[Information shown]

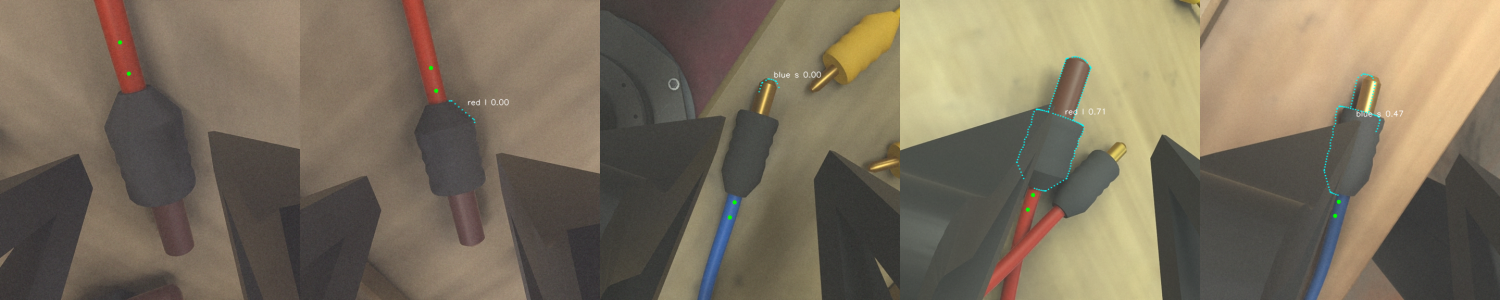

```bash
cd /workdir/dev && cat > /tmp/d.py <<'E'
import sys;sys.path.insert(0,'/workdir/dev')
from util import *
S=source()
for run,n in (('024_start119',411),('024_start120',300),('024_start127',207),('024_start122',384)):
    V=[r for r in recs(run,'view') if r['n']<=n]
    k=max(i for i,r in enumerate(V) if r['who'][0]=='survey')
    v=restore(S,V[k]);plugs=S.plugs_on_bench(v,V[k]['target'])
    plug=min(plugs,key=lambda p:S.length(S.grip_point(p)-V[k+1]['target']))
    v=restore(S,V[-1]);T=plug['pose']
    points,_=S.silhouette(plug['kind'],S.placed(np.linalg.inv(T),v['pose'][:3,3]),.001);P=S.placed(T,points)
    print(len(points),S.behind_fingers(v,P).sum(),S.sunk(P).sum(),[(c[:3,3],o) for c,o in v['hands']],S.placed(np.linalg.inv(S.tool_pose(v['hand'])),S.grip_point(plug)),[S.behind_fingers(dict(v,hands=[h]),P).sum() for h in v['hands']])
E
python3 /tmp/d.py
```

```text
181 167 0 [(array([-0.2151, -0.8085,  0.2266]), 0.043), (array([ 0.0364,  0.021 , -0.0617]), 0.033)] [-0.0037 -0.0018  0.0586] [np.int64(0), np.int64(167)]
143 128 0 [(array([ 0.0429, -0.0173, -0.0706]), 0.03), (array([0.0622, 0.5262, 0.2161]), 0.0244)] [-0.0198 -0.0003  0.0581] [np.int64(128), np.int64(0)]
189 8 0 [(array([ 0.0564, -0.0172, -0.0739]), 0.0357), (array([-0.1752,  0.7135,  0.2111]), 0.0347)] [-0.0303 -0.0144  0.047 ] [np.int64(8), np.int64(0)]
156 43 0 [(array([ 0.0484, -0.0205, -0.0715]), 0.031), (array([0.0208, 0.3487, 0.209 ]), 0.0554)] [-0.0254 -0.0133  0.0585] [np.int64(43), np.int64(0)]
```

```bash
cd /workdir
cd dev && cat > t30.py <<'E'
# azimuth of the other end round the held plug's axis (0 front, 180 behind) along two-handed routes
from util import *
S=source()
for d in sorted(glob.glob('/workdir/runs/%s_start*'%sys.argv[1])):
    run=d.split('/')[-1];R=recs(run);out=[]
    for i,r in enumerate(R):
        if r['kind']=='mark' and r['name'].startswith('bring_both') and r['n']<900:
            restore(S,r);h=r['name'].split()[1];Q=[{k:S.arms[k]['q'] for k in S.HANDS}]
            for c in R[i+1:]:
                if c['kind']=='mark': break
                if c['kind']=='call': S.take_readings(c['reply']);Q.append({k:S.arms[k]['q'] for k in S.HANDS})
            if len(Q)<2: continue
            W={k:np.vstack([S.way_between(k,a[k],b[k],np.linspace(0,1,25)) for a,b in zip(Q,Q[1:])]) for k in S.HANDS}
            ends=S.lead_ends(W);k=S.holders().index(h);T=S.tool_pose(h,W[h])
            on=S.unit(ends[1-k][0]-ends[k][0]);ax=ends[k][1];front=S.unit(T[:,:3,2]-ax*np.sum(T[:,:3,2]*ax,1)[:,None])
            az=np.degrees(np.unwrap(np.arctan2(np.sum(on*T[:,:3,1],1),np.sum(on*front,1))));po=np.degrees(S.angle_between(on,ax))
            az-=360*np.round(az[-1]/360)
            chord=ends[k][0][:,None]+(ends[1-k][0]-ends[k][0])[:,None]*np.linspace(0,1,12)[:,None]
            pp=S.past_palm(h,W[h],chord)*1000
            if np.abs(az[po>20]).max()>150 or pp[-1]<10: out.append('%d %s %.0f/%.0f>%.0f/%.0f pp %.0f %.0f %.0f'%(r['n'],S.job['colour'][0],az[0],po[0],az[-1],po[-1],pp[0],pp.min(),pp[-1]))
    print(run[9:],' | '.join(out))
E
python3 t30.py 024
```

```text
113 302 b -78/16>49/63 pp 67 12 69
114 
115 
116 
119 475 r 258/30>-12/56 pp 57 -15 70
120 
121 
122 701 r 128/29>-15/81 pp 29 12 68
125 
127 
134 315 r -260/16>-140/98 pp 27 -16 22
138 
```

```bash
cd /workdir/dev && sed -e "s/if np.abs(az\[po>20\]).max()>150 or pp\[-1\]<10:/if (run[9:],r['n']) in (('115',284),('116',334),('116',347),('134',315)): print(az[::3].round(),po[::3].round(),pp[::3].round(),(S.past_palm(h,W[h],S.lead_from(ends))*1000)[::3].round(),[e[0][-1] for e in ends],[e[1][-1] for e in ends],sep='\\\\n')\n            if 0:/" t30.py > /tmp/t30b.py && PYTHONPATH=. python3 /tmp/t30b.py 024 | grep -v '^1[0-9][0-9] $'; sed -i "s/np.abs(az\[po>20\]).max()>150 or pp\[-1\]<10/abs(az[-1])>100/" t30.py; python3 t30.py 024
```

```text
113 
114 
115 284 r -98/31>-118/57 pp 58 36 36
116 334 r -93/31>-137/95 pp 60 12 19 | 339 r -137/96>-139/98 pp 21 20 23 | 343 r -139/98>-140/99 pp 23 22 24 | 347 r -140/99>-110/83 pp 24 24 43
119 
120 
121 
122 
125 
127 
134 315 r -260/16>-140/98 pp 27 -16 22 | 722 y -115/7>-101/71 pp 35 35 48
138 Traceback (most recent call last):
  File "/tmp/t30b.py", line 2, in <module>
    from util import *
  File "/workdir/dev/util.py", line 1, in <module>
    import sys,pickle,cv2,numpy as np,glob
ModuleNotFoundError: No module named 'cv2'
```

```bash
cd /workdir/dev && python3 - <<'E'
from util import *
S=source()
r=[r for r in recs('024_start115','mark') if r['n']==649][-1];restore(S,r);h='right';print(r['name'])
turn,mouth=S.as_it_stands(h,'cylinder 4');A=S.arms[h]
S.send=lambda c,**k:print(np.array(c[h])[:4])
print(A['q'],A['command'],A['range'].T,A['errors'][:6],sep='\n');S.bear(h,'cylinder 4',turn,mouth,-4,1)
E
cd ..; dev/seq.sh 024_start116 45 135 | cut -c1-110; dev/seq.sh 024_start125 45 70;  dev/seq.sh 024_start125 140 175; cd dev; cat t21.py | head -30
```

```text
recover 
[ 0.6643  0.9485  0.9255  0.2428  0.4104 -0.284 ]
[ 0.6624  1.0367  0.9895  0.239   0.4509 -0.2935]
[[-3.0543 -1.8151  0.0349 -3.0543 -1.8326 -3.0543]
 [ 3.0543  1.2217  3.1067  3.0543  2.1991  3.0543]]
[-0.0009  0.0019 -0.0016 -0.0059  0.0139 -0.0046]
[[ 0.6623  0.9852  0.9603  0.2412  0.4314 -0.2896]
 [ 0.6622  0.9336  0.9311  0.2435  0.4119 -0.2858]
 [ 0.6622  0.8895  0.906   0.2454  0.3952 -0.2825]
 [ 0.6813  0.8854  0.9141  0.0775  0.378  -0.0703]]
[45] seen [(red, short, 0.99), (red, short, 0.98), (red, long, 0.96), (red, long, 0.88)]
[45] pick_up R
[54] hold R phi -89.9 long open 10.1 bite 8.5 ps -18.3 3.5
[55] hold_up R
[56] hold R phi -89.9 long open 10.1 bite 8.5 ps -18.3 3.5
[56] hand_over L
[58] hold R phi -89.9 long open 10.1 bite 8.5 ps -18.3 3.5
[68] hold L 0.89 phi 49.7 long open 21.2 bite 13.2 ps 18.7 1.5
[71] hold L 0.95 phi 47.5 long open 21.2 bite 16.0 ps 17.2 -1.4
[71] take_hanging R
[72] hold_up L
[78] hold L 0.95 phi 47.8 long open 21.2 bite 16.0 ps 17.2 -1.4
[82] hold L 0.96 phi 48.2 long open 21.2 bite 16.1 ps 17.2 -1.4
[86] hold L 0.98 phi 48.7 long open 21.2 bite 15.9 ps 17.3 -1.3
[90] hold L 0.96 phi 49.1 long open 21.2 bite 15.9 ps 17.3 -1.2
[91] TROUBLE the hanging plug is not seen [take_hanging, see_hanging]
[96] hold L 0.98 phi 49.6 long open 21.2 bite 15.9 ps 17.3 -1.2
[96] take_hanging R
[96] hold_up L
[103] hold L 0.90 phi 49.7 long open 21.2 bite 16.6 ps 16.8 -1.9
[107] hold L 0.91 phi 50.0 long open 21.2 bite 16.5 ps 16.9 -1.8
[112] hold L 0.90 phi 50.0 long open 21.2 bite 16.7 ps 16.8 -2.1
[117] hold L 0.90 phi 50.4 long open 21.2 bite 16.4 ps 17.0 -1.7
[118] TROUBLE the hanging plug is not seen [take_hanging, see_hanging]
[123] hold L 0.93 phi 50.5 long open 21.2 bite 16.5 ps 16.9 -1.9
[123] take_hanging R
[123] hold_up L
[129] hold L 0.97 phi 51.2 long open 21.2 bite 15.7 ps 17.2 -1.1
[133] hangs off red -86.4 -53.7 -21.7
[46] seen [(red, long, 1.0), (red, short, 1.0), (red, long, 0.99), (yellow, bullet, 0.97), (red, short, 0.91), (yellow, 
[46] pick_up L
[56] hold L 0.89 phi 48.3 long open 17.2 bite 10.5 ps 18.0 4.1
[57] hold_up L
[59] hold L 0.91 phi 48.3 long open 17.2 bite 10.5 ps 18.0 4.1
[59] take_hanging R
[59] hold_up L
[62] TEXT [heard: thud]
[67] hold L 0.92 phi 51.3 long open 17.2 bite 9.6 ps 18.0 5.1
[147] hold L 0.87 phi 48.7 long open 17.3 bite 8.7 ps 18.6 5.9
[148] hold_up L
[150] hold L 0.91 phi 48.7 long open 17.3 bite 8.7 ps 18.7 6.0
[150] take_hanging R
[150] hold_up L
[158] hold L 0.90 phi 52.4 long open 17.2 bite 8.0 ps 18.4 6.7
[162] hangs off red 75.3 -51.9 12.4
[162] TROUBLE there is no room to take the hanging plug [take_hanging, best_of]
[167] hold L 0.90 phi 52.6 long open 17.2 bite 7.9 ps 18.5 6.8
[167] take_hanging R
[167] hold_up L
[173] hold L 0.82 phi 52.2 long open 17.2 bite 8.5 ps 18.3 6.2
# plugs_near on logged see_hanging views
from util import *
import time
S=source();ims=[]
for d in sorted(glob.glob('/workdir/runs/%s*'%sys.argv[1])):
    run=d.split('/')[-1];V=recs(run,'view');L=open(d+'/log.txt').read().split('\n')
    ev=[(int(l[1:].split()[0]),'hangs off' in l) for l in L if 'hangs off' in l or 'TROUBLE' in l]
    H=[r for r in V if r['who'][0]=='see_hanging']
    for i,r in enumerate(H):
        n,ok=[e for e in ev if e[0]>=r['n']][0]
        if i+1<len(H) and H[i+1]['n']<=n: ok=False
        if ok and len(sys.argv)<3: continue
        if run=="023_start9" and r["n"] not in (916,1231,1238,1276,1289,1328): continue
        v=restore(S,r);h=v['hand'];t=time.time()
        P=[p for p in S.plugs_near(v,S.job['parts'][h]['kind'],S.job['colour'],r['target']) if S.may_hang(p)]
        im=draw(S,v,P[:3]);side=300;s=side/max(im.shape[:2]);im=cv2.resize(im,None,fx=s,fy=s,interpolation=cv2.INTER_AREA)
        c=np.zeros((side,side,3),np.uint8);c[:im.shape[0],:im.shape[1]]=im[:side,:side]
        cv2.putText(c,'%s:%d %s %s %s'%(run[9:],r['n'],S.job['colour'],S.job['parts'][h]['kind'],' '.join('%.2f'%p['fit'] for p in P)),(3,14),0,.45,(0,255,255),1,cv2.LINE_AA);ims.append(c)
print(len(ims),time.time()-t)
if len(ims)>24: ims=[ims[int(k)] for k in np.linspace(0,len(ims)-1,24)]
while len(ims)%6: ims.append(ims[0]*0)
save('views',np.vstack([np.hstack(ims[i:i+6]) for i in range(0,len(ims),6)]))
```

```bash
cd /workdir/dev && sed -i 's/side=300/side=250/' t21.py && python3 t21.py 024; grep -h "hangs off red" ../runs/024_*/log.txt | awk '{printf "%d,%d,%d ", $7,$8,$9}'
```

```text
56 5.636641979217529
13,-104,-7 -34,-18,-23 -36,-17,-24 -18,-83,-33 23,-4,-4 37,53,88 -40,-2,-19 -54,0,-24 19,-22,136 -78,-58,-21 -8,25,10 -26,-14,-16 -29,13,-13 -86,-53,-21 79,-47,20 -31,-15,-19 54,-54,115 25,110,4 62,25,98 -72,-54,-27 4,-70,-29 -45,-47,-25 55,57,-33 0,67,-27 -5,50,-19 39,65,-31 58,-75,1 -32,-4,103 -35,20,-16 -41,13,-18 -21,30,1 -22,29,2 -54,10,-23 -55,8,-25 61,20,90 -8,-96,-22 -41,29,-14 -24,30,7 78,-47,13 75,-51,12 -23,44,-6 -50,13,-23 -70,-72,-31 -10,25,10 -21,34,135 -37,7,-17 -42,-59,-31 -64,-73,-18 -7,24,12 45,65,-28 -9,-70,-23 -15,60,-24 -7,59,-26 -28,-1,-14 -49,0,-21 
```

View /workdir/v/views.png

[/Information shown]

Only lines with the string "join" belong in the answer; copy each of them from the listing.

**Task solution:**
    print(run[9:],' | '.join(out))
        cv2.putText(c,'%s:%d %s %s %s'%(run[9:],r['n'],S.job['colour'],S.job['parts'][h]['kind'],' '.join('%.2f'%p['fit'] for p in P)),(3,14),0,.45,(0,255,255),1,cv2.LINE_AA);ims.append(c)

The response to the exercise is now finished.